Aku meraih tangan Megan, menariknya melewati cowok jangkrik itu. Harfiah, karena Raiden memang sudah memegang jangkrik lagi, entah dari mana. Dalam keadaan biasa, aku mungkin akan kagum dengan kecepatan tangannya. Tapi sekarang, kesabaranku habis.
"Hei, hei, berhenti! Berani banget kamu bawa Megan pergi. Aku belum selesai bicara."
Aku semakin erat menggenggam tangan Megan. Berjalan cepat menuju rumah utama. Di keramaian, kupikir, Raiden enggak bakal berani berulah. Tapi dasar cowok nekat. Raiden mengejar dan mengadang kami.
"Megan, aku antar pulang, yuk."
"Astaga!" Megan terbelalak. Gantian ia yang menarikku melewati Raiden. "Terima kasih. Tapi aku sudah punya teman pulang bareng."
"Dia?" Raiden menunjuk aku. Tergelak seperti menertawakan badut enggak lucu.
Aku mengabaikan saja. Tapi Megan berhenti dan berbalik. Kalau aku tidak segera menangkap tangannya, pasti Raiden sudah ditampar olehnya. Justru itu yang Raiden inginkan. Melibatkannya dalam masalah lebih jauh. "Enggak perlu diladeni lagi," bisikku.

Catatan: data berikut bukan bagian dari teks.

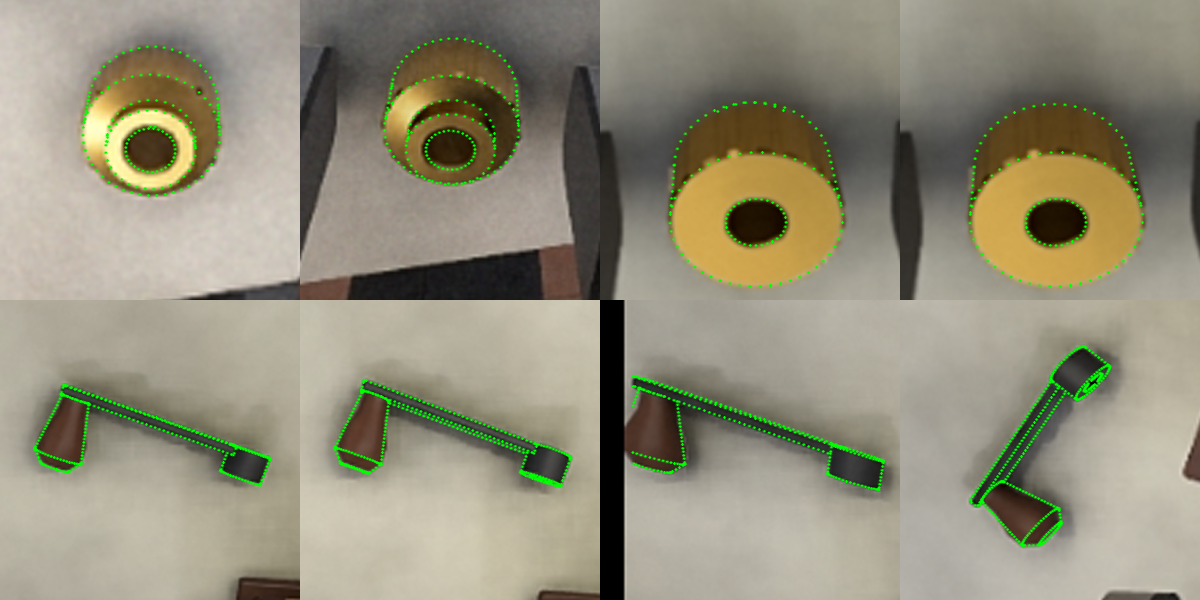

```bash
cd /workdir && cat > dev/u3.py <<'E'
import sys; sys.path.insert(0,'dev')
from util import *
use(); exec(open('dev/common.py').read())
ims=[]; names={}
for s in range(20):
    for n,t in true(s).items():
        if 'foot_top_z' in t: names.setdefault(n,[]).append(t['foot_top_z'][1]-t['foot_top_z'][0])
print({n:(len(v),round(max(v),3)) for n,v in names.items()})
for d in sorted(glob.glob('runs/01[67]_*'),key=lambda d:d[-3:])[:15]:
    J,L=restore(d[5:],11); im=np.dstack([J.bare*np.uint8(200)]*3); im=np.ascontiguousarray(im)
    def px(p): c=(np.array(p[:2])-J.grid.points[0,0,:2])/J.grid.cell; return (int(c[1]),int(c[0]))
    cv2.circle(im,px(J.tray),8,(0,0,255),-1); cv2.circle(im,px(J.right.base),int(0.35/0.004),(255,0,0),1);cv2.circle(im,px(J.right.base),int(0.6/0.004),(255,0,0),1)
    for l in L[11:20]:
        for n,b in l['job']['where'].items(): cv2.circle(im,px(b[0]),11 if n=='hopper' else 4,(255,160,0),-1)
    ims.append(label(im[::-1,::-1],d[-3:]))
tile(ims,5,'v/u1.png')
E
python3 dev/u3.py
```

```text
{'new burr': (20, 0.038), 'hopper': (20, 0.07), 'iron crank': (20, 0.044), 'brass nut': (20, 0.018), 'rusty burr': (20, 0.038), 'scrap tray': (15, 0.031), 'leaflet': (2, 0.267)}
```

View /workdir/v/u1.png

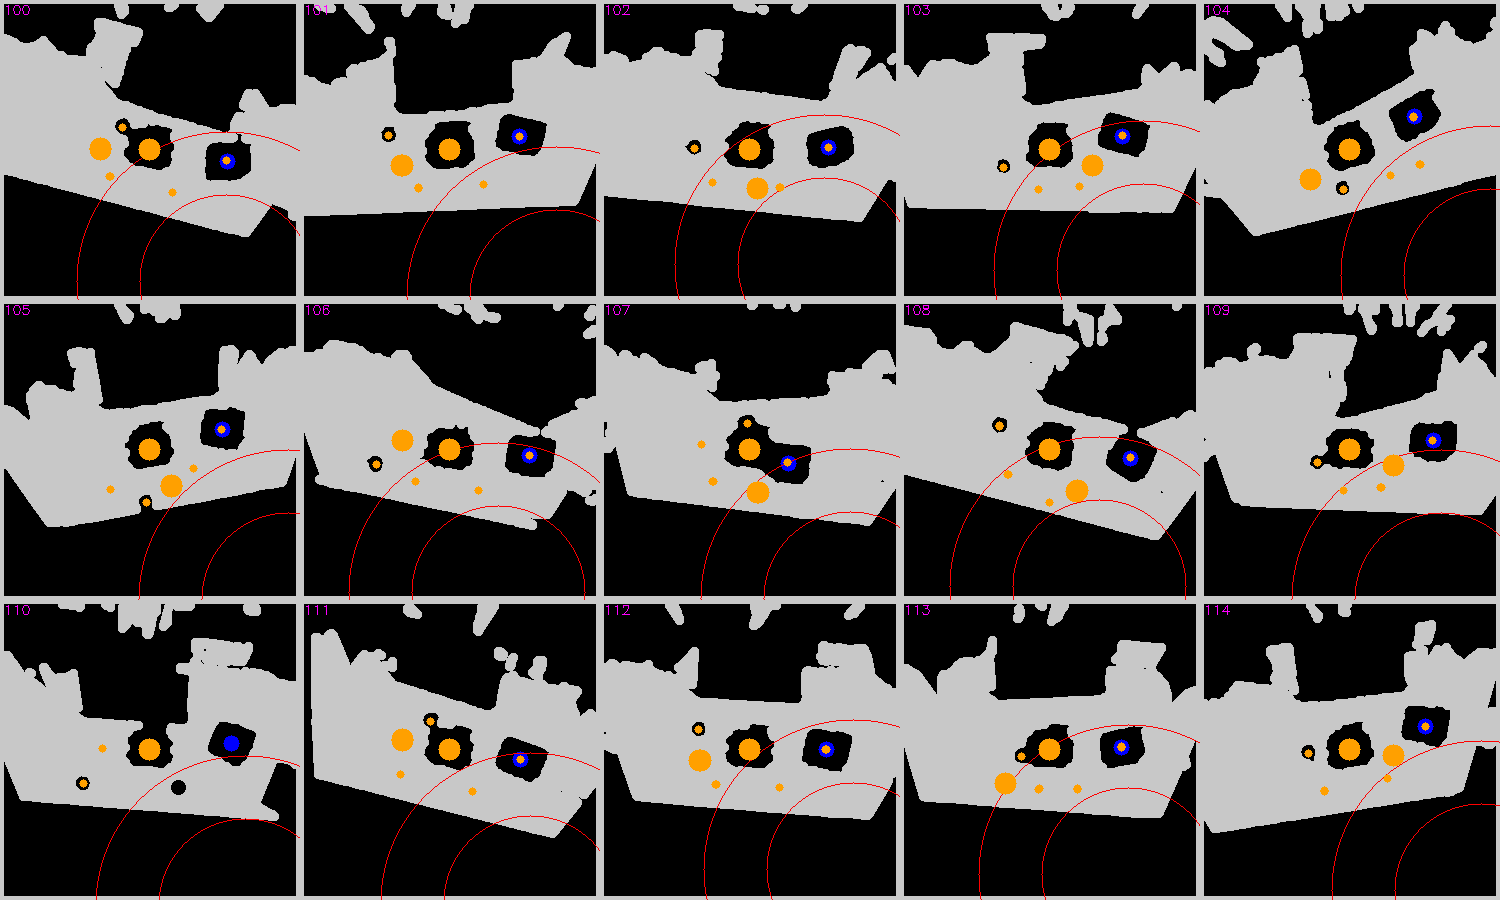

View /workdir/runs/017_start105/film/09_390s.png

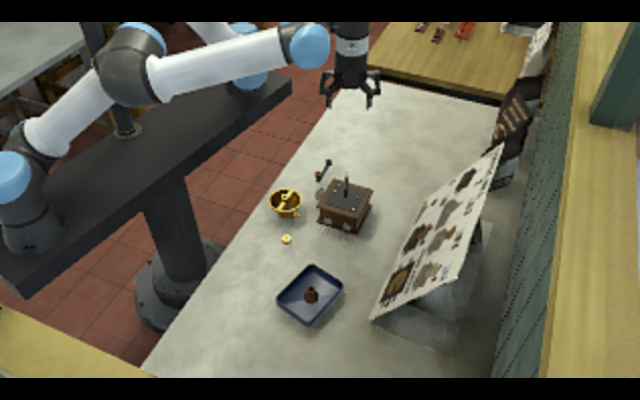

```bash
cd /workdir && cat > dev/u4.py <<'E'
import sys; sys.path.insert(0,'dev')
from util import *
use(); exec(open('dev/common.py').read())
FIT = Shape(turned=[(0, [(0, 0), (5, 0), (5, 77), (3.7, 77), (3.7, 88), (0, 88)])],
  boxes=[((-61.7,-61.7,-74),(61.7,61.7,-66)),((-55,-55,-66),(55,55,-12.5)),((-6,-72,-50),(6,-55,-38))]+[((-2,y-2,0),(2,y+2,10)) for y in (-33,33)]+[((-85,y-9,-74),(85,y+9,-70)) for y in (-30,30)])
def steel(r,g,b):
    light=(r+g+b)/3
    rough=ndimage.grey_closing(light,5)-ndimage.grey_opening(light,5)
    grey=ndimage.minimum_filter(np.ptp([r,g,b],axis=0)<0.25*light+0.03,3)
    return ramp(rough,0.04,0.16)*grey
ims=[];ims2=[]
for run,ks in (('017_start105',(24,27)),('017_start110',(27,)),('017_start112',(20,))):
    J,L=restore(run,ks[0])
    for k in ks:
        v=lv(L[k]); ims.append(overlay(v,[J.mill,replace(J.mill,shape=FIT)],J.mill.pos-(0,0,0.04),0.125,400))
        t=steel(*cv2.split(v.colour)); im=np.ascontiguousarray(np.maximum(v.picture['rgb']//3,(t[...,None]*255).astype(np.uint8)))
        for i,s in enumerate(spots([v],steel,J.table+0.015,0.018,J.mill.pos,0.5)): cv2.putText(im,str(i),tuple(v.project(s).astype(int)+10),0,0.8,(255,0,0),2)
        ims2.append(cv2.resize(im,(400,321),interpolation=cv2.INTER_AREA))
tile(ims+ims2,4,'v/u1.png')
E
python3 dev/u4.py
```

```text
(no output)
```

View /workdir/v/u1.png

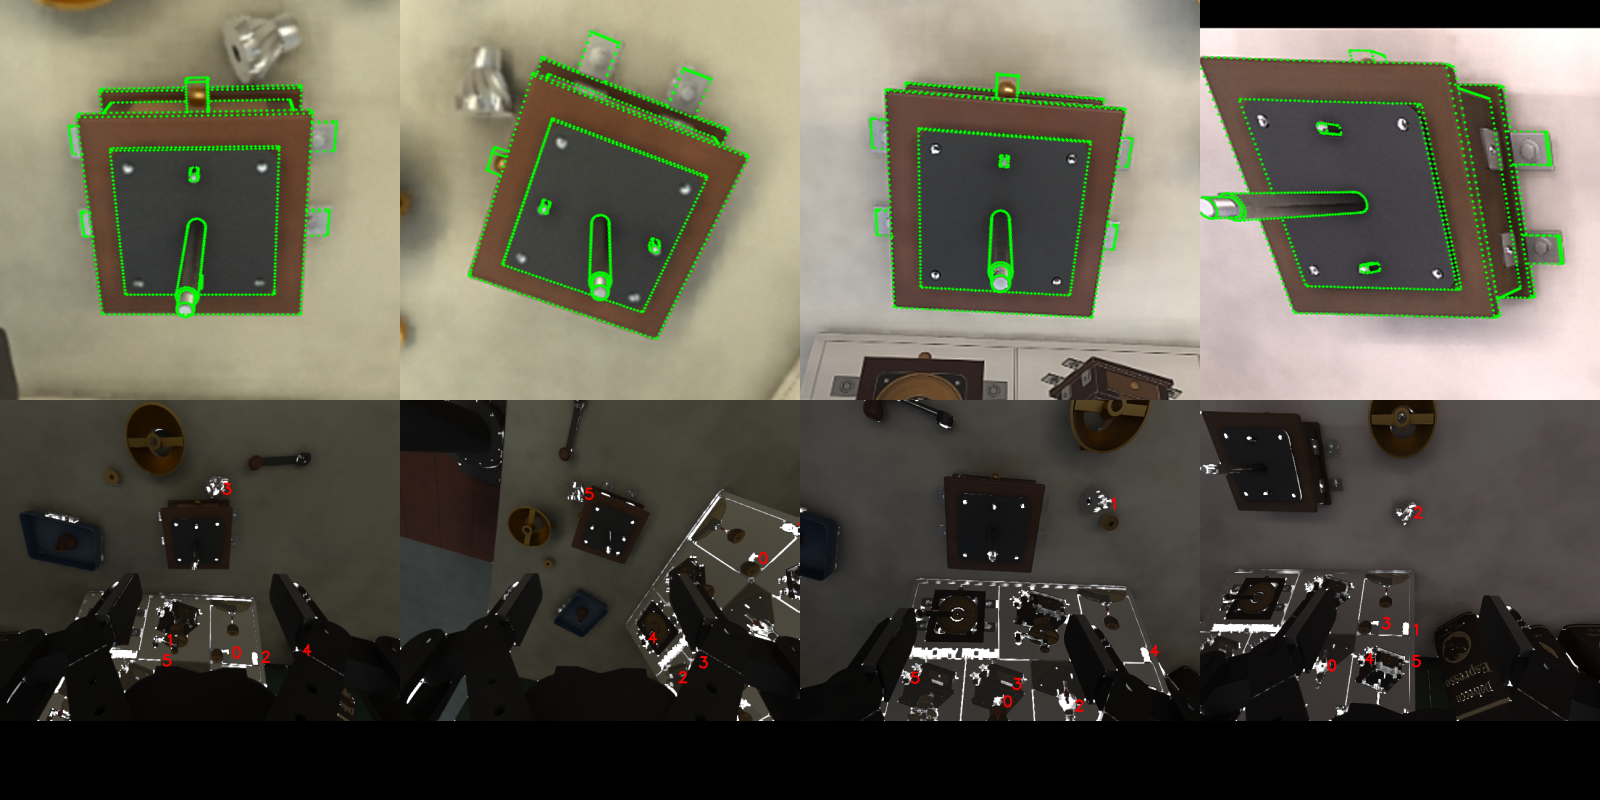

Iya Kapten, aku berdiri mepet banget di belakang Megan, sementara tanganku saja masih panas karena menggandengnya. Jangan tanya kerja jantungku deh. Jelas lebih kacau akibat dekat dengan Megan ketimbang kesal pada Raiden.
Raiden mendecak. "Oke, oke. Aku ngalah untuk hari ini. Sampai ketemu di sekolah, Megan. Dan kamu juga, rookie," kata Raiden dengan senyum penuh arti. Jelas sekali beda nada, beda niat waktu berbicara padaku.
Aku enggak takut Raiden. Tapi Megan menangkap juga ancamannya. "Jangan coba-coba ganggu temanku! Dengar, kalau Wynter saja bisa aku siram apalagi kamu." Setelah berkata begitu, Megan mengambil tanganku. Membawaku pergi dari rumah Jocelyn.
Mengagumkan banget, Kapten. Dia bukan damsel in distress. Kalau perlu, Megan bakal melindungi cowoknya. Hmm .... Siapa ya? Sudah adakah? Aku jadi penasaran.
Sepanjang jalan naik taksi – rumah kami ternyata searah – aku memancing-mancing informasi. Megan ramah, tapi enggak semua pertanyaanku dijawabnya.
Sampai detik ini aku masih panas dingin tiap kali mengingatnya. Baru kenal langsung dijadikan teman, aku pengin ini bisa berlanjut. Jadi, Kapten, targetkan panahmu pada Megan ya. Jangan sampai meleset.
Sudah dulu. Aku mau ke rumah Rayn. Dia telepon minta aku cepetan datang. Pasti ada sesuatu yang penting. Ingat, Kapten, Megan adalah rahasia kita berdua.
Bye.
Ardi.
PS.
Kemarin Ibu membelikan Jihan celana panjang dan kaus, tapi kekecilan. Mungkin cukup buatmu, Kapten. Sudah waktunya kamu pakai baju beneran. Malu ih.